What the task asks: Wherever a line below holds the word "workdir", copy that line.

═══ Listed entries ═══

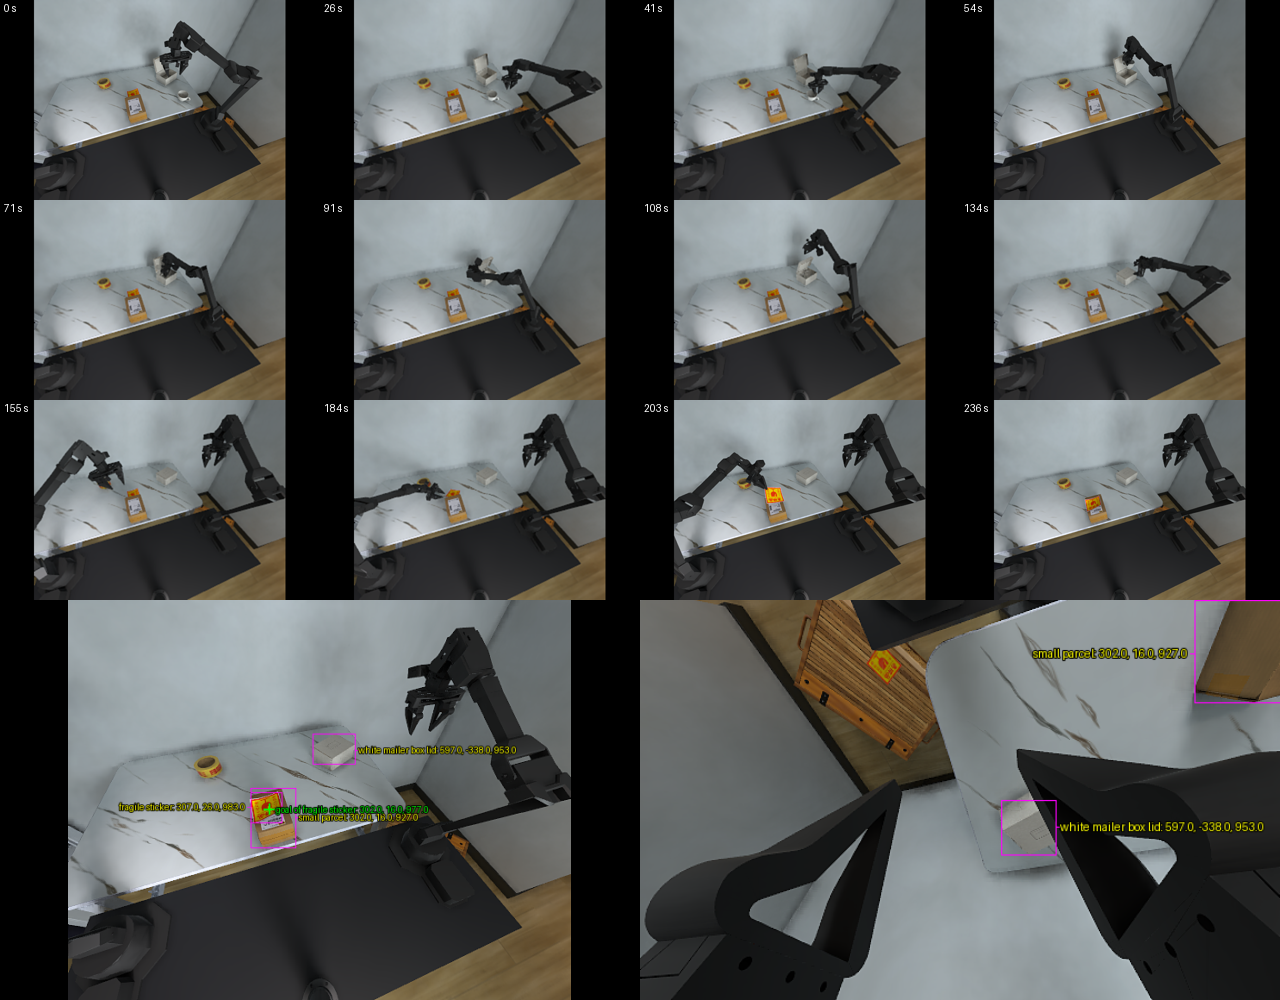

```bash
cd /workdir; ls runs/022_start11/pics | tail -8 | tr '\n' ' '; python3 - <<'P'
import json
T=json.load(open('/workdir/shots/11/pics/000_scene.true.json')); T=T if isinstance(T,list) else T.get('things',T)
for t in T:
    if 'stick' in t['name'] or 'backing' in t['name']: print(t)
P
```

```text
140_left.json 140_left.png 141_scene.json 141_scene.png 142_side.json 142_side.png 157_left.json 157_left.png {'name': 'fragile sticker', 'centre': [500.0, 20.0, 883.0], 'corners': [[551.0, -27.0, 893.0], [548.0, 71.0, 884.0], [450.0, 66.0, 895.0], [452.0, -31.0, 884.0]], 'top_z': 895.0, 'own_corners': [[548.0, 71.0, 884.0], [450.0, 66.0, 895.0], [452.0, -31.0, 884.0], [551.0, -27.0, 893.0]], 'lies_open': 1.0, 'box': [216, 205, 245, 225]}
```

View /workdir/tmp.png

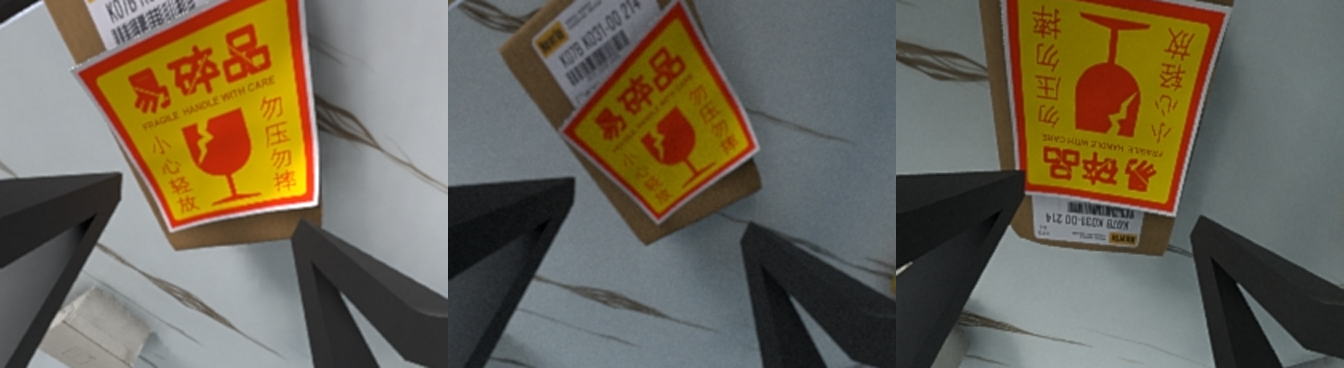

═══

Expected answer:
cd /workdir; ls runs/022_start11/pics | tail -8 | tr '\n' ' '; python3 - <<'P'
T=json.load(open('/workdir/shots/11/pics/000_scene.true.json')); T=T if isinstance(T,list) else T.get('things',T)
View /workdir/tmp.png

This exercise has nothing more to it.